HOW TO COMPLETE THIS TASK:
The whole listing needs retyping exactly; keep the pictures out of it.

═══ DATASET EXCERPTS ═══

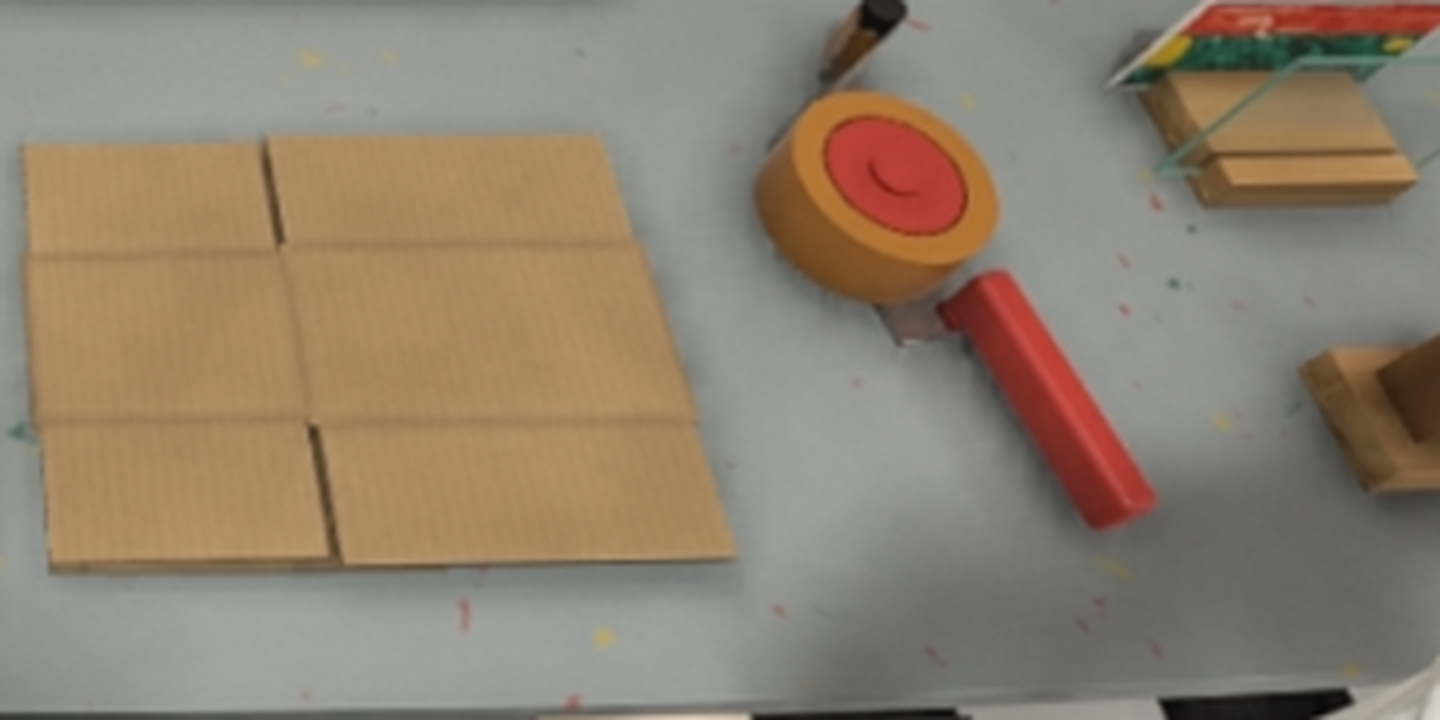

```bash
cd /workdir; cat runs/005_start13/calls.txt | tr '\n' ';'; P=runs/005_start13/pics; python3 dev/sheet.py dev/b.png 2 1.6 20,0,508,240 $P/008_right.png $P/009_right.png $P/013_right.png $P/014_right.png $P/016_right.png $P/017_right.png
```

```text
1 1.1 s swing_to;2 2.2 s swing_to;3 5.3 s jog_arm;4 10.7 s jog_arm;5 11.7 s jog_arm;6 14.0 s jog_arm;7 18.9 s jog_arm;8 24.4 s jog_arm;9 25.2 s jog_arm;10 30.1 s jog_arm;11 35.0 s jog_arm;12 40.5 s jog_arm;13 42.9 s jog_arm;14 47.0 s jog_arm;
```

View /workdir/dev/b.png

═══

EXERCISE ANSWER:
```bash
cd /workdir; cat runs/005_start13/calls.txt | tr '\n' ';'; P=runs/005_start13/pics; python3 dev/sheet.py dev/b.png 2 1.6 20,0,508,240 $P/008_right.png $P/009_right.png $P/013_right.png $P/014_right.png $P/016_right.png $P/017_right.png
```

```text
1 1.1 s swing_to;2 2.2 s swing_to;3 5.3 s jog_arm;4 10.7 s jog_arm;5 11.7 s jog_arm;6 14.0 s jog_arm;7 18.9 s jog_arm;8 24.4 s jog_arm;9 25.2 s jog_arm;10 30.1 s jog_arm;11 35.0 s jog_arm;12 40.5 s jog_arm;13 42.9 s jog_arm;14 47.0 s jog_arm;
```

View /workdir/dev/b.png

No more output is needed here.